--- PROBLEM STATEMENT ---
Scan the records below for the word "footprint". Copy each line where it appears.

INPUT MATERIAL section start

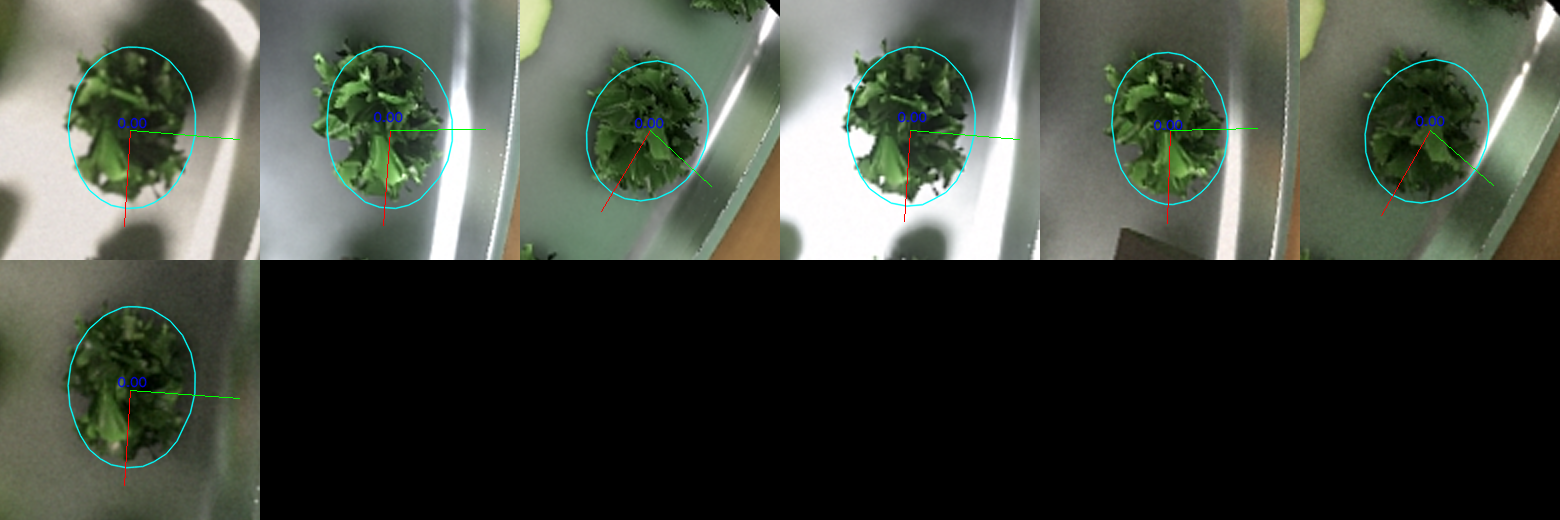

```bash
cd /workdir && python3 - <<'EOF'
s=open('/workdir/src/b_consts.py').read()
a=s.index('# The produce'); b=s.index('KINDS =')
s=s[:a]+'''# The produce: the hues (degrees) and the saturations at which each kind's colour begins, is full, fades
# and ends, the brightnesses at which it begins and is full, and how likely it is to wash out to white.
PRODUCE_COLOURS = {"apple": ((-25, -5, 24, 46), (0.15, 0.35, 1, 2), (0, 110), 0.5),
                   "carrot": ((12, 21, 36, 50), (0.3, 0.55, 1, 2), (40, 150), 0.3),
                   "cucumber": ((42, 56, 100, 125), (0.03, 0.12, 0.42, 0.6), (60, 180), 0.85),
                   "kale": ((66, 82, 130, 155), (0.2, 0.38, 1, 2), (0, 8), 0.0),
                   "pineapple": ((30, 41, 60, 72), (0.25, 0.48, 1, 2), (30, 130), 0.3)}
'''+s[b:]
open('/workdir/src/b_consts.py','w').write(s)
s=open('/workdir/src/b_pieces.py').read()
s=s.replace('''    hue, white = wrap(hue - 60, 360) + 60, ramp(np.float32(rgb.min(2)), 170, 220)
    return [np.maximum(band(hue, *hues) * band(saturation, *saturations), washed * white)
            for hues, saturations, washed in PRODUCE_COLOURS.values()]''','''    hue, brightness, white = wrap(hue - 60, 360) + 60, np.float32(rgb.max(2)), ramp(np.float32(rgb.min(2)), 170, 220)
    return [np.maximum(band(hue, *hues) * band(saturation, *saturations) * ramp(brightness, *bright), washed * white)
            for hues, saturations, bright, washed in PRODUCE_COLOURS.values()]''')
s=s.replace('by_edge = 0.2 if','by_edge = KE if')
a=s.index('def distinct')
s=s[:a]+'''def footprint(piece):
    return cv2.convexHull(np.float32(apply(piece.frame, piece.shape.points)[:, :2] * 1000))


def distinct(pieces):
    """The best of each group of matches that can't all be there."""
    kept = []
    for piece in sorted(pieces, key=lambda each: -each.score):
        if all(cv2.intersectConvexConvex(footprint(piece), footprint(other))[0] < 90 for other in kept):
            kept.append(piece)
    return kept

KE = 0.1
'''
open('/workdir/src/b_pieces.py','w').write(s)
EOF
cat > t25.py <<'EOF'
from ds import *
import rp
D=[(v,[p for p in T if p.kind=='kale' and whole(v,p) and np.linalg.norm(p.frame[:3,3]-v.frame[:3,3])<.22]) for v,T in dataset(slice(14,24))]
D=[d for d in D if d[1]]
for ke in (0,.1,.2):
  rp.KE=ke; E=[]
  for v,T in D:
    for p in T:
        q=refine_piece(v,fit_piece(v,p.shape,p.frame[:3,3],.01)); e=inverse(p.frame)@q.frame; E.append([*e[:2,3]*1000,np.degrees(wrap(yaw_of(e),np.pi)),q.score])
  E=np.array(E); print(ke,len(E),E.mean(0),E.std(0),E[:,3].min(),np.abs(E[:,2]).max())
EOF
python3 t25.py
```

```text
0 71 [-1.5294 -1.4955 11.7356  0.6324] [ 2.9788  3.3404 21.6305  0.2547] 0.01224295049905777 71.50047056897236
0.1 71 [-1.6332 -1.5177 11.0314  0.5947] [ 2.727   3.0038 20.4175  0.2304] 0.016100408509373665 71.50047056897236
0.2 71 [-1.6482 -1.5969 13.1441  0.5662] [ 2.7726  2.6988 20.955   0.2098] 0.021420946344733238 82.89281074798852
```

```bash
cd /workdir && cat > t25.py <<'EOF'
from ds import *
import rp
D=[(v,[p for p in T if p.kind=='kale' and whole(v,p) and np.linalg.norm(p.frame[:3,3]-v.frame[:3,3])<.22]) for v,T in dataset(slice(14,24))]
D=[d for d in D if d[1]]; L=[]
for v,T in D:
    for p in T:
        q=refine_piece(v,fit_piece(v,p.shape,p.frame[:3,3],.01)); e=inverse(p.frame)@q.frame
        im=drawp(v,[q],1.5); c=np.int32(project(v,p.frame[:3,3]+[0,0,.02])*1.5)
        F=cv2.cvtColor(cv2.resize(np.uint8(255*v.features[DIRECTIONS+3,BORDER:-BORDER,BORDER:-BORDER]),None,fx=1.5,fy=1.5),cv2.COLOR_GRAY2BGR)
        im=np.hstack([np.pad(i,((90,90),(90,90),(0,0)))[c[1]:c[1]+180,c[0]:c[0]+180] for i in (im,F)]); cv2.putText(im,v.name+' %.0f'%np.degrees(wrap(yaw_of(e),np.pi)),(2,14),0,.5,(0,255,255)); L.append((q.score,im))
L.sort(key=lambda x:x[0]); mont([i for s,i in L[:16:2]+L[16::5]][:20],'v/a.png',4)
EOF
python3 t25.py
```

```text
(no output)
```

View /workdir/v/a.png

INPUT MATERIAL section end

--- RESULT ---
s=s[:a]+'''def footprint(piece):
        if all(cv2.intersectConvexConvex(footprint(piece), footprint(other))[0] < 90 for other in kept):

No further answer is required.